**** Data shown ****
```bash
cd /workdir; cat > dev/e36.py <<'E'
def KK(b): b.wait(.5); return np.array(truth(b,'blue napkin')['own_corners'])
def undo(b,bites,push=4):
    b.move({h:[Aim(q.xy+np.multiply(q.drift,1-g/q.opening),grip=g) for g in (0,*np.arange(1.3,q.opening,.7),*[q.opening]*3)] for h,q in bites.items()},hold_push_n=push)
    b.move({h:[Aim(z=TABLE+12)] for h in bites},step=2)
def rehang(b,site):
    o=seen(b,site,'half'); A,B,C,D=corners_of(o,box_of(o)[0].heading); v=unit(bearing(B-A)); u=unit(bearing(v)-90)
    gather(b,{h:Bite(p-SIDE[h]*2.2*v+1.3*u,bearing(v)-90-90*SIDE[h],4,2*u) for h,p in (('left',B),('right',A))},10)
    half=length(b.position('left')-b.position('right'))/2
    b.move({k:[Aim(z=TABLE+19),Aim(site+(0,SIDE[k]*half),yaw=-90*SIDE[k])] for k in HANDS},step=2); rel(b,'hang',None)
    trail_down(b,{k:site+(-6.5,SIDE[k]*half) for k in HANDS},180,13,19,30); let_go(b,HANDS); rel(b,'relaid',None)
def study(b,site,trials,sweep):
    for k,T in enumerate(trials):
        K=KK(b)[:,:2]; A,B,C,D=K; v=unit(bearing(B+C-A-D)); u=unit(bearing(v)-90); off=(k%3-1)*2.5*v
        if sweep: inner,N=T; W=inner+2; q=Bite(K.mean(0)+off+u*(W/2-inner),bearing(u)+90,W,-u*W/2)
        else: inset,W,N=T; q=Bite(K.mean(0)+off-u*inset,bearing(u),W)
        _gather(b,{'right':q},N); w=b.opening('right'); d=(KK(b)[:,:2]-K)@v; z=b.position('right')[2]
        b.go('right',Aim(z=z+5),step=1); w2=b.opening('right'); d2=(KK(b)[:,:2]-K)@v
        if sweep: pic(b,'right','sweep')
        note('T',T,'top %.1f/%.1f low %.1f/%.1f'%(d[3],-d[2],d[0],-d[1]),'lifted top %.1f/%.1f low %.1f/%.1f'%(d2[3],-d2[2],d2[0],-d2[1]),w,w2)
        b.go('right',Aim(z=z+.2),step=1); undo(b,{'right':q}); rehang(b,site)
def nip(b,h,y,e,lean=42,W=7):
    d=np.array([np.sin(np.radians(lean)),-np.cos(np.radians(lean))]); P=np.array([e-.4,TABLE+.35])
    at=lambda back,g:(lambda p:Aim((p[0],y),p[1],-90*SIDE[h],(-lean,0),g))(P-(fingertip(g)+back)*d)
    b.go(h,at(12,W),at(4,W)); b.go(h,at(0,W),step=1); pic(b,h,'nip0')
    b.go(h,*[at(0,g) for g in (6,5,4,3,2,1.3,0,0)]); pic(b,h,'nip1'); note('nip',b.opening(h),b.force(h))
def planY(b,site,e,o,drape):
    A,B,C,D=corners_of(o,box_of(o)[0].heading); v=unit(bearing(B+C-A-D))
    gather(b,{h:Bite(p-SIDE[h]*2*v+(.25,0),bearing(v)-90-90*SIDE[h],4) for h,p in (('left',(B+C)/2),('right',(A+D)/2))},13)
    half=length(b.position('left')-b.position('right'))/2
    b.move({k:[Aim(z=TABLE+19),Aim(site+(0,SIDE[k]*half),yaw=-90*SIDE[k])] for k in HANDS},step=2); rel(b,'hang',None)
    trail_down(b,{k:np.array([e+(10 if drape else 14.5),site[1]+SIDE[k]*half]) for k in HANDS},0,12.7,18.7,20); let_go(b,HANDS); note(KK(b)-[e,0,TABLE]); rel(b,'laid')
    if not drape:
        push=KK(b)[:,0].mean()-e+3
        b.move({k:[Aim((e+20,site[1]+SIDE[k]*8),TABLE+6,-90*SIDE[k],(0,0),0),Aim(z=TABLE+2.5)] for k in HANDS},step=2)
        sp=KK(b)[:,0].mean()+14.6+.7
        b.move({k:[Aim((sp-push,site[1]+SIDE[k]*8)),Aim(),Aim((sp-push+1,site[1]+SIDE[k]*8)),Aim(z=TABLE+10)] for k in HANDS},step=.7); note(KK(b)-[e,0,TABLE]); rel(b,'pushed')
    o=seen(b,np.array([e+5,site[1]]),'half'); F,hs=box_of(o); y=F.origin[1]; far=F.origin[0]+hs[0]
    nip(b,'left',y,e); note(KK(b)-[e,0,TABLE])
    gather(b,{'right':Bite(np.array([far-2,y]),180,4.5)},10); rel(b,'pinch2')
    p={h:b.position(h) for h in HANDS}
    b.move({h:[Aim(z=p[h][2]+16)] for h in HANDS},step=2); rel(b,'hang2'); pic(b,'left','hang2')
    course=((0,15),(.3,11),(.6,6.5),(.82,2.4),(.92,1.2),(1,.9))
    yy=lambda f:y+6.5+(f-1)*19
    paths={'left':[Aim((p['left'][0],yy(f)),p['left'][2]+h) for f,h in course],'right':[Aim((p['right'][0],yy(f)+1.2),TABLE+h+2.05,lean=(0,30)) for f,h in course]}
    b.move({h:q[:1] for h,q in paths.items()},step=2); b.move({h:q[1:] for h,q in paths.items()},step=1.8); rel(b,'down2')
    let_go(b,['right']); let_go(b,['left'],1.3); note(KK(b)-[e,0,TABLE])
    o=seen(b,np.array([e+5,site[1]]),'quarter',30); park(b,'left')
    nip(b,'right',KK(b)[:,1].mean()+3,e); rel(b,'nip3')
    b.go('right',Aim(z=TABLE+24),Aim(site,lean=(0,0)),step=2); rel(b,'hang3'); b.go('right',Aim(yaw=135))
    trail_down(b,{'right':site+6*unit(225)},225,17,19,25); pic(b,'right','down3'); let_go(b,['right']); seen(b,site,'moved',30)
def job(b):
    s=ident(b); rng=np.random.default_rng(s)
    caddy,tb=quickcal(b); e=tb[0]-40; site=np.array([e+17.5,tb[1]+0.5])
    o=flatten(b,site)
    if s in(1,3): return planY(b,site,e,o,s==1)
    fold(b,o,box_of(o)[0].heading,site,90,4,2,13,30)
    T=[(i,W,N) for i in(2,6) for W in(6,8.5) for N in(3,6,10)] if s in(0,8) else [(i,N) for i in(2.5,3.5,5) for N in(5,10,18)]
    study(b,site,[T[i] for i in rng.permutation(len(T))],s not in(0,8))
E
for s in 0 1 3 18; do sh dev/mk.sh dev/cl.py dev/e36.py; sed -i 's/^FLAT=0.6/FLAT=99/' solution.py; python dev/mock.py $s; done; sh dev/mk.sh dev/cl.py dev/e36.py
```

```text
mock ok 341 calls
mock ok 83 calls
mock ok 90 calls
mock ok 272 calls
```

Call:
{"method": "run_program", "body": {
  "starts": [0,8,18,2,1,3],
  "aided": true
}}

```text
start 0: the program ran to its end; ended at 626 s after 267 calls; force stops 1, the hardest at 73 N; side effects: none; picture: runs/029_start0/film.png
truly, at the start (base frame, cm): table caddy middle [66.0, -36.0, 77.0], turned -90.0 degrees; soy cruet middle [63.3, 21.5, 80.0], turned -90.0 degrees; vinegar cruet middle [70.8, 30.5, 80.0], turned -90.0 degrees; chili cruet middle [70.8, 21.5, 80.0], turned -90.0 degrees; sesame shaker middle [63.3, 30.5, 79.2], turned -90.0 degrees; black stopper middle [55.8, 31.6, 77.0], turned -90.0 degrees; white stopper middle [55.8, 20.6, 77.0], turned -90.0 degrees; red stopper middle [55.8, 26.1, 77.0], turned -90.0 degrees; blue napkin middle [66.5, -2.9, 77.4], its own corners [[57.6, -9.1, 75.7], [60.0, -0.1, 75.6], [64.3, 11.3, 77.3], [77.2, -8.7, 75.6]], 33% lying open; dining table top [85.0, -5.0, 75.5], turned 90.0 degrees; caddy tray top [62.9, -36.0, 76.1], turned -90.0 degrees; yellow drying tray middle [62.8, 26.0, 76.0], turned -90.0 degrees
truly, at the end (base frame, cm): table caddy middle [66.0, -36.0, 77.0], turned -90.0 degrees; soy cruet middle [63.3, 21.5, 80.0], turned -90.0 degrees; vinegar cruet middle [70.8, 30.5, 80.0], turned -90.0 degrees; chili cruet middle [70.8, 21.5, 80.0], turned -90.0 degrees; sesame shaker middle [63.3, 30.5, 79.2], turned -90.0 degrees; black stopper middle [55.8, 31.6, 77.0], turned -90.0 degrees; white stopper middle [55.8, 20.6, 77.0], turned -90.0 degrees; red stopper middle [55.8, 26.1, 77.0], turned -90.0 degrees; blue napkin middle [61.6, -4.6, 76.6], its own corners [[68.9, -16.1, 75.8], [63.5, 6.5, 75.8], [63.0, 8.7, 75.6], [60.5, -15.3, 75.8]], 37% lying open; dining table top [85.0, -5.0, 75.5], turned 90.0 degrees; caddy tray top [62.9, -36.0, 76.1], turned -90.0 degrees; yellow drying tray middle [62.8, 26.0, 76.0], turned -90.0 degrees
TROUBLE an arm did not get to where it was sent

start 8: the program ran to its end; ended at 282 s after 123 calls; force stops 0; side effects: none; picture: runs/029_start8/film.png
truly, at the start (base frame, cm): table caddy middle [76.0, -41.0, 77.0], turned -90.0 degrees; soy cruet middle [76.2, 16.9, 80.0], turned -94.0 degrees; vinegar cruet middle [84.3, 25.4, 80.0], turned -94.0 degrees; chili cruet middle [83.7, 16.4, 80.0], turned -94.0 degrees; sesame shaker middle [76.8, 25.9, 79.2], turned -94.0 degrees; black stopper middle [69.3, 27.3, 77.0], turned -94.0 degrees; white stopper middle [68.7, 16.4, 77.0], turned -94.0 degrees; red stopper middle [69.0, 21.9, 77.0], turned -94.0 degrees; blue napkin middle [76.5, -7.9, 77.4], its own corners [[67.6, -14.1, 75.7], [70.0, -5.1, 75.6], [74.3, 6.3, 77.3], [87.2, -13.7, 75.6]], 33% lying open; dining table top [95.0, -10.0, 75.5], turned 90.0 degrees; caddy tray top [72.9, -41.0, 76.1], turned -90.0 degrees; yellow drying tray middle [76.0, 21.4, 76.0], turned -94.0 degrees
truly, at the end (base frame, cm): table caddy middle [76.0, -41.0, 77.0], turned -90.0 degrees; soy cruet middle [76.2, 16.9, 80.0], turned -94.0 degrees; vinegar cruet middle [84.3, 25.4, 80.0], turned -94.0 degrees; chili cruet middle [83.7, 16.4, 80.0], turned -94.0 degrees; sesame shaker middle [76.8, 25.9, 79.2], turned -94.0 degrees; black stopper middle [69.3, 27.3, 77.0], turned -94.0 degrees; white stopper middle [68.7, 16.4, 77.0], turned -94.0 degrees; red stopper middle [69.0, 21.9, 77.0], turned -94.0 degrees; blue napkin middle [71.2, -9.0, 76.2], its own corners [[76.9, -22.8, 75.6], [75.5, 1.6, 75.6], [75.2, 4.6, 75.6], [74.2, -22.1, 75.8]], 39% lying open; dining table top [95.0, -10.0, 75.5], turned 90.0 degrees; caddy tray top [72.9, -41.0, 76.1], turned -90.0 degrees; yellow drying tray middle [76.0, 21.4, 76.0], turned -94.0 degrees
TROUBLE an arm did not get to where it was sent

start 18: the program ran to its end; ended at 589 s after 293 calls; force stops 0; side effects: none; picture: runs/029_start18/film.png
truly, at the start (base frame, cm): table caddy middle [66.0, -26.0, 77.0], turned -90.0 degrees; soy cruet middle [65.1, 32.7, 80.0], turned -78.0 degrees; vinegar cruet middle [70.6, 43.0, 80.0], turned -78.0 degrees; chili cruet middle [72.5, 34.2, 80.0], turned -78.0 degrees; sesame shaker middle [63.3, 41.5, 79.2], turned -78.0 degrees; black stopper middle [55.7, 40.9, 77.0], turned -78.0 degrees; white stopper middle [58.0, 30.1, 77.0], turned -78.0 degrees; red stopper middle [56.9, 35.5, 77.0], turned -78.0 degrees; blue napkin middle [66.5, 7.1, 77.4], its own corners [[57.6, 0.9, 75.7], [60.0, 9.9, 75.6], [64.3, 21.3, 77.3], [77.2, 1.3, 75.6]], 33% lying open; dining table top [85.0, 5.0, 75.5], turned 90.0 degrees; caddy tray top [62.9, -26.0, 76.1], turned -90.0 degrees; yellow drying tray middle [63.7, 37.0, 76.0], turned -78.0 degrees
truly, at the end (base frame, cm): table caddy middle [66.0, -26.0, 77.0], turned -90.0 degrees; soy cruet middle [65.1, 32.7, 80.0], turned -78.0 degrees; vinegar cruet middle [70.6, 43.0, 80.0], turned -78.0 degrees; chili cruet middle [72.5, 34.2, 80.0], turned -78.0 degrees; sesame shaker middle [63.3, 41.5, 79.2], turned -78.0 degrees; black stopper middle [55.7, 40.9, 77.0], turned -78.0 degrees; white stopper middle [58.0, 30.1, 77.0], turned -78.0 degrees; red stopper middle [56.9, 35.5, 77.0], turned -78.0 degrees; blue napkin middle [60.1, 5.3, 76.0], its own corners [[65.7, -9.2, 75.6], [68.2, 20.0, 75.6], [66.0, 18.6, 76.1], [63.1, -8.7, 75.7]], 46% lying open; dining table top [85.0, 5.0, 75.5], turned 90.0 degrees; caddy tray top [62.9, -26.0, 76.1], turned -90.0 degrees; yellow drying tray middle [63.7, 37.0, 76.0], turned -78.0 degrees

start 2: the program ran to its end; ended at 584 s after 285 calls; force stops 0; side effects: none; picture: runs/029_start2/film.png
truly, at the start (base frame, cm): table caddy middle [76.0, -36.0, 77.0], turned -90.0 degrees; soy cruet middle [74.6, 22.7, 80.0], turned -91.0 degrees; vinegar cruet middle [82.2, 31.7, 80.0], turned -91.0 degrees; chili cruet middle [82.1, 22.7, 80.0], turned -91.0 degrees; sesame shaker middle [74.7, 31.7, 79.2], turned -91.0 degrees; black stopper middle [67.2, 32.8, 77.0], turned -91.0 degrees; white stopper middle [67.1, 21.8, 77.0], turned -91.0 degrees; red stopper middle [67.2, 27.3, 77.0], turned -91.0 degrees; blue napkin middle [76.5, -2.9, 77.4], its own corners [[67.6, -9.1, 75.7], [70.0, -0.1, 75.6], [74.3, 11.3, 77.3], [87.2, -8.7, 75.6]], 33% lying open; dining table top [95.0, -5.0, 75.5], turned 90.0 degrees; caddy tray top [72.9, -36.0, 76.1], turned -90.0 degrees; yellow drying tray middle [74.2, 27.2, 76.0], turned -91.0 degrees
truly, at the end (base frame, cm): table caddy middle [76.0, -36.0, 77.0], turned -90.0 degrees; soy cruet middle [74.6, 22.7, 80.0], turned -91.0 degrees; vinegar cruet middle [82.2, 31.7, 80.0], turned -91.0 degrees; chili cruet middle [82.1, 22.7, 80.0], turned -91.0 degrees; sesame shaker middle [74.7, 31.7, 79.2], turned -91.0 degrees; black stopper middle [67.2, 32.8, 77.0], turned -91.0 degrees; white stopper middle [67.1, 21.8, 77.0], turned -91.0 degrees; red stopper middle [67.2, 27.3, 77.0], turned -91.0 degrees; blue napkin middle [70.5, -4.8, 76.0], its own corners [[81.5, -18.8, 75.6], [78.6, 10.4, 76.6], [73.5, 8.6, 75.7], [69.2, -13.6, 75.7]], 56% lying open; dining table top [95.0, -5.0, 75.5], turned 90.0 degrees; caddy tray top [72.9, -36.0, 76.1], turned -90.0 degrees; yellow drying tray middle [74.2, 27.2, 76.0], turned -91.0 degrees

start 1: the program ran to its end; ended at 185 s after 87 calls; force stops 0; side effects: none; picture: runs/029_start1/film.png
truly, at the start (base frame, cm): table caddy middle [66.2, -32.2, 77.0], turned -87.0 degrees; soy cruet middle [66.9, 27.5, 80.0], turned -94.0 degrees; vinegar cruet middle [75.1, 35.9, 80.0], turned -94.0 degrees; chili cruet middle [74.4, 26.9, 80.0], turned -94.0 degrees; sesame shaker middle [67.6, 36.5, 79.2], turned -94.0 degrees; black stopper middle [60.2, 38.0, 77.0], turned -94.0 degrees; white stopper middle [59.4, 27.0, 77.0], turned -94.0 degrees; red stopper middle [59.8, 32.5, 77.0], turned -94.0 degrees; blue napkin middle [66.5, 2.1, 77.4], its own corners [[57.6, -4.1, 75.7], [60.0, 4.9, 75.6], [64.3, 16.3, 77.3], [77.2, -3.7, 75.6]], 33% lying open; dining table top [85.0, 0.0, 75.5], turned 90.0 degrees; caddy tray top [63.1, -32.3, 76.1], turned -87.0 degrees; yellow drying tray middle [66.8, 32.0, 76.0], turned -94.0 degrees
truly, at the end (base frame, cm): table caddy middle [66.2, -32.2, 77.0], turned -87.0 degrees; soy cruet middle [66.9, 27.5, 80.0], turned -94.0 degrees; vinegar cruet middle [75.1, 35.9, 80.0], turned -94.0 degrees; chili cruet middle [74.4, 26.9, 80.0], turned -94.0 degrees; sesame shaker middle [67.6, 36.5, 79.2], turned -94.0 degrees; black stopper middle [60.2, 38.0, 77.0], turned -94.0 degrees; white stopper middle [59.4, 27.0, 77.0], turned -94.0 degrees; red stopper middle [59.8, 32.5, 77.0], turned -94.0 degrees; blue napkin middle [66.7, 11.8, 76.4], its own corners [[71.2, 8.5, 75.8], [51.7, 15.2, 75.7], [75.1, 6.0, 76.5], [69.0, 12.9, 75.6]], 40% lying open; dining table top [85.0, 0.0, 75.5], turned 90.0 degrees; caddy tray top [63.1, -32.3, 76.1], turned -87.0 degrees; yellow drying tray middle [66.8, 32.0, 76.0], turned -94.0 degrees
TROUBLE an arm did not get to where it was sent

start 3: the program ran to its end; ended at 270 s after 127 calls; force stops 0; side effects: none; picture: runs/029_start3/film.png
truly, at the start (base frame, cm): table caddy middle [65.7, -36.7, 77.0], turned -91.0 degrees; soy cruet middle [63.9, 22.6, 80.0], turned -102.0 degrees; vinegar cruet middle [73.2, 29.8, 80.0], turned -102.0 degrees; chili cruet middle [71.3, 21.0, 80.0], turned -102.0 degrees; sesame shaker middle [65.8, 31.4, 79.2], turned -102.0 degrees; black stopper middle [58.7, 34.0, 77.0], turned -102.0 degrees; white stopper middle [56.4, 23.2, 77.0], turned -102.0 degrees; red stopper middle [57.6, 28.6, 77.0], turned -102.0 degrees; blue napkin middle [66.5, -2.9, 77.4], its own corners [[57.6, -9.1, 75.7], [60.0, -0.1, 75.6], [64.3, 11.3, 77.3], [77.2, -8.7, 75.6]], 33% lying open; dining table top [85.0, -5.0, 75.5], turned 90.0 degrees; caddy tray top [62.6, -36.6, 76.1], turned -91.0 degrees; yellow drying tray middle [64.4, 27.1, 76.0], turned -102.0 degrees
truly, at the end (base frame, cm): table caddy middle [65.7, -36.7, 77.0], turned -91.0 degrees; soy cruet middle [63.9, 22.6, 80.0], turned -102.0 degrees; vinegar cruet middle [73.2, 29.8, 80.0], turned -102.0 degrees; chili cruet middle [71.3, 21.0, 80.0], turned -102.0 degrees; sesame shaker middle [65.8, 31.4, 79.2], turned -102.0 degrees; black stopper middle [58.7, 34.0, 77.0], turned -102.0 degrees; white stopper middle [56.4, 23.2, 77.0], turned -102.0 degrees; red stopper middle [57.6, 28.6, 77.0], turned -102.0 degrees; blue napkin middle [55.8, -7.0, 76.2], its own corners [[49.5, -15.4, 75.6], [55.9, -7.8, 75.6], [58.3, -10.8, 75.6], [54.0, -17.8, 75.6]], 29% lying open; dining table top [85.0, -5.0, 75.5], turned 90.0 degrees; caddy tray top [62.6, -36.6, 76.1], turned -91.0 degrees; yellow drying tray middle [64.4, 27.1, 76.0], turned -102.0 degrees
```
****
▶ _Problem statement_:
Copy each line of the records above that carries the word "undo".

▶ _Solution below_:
def undo(b,bites,push=4):
        b.go('right',Aim(z=z+.2),step=1); undo(b,{'right':q}); rehang(b,site)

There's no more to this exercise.